Conservatives believe in personal responsibility. None of this “I was constrained by factors outside my control” nonsense. You have free will. When you see evil, you have a responsibility to act against it. And if you don’t you will be prosecuted for your crime of inaction. Your complicity. Your treason.

In the years to come, it will be conservatives that will be taking climate criminals to court. They will say “You knew and you failed to act. You are guilty and you will be punished”.Sir David King, the former chief scientific advisor to the UK government, recently stated that if methane comes out of the melting permafrost due to continued carbon emissions, temperatures will rise by 4-8C in two decades. If this happens it will certainly lead to billions of deaths. It is self-evidently the greatest of all crimes to allow this to happen. This is the real world conservatives are supposed to like to talk about.

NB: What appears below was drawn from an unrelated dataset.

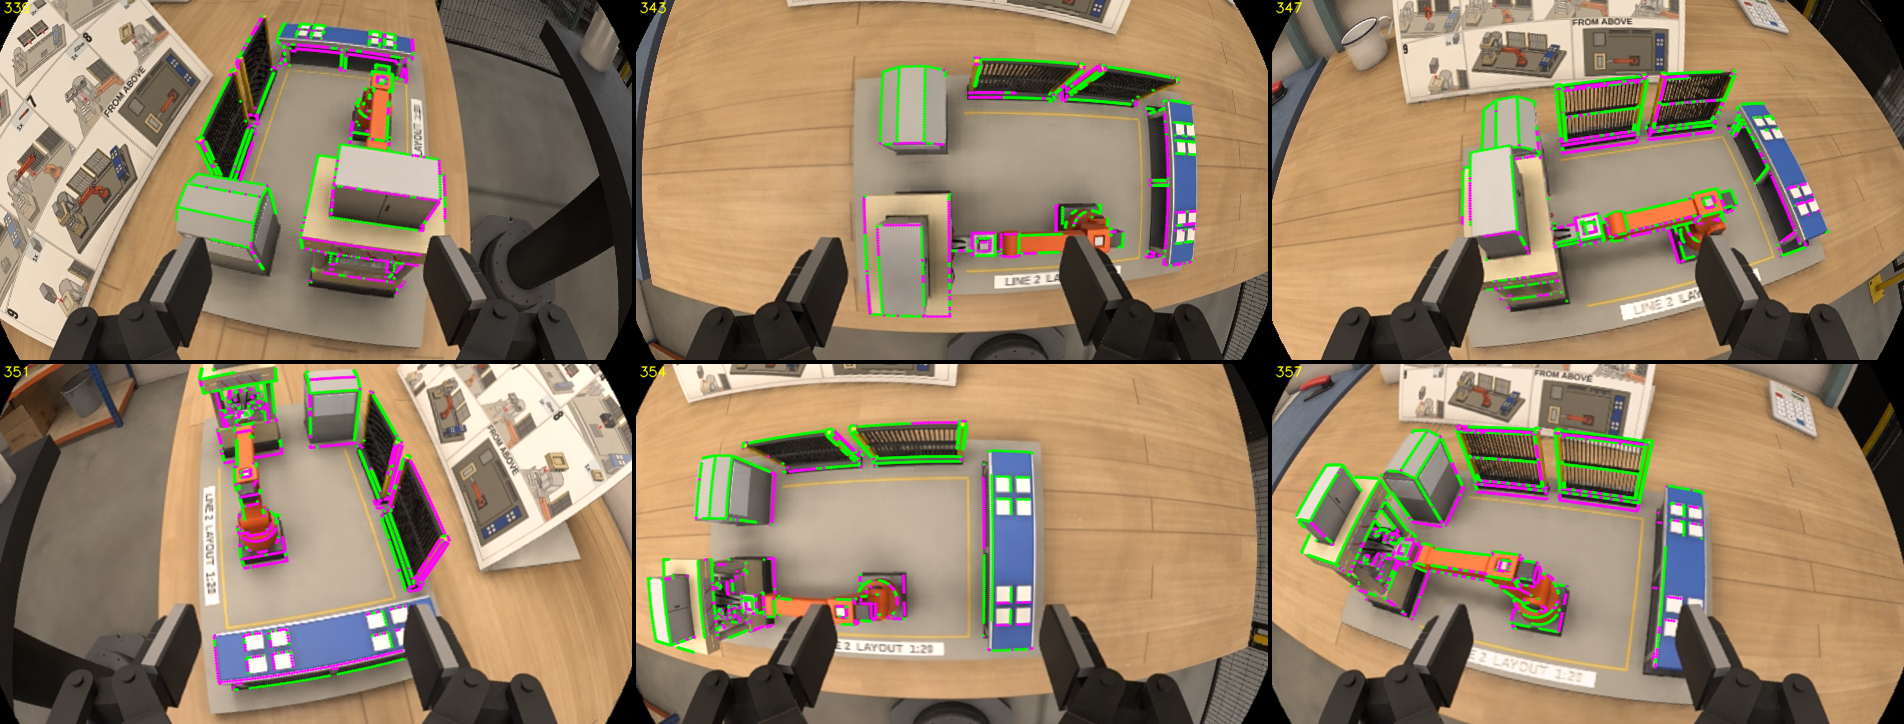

The great radical Saul Alinsky said – if you don’t like the means it’s because you don’t believe enough in the ends. The end is to stop climate breakdown – billions of deaths and that overwhelming justifies the means of civil resistance – nonviolent disruption and coercion, a war without violence - to stop making this greatest of all mass murder projects from becoming a reality.

Justifying civil resistance can be complicated. Justifying civil resistance at this stage in time is not. In fact, nothing could be less complicated.

The only question is how long it takes for Mark Wallace to stop lying to himself. Because this country and this civilisation need him and fellow conservatives to get a grip. Time is running out.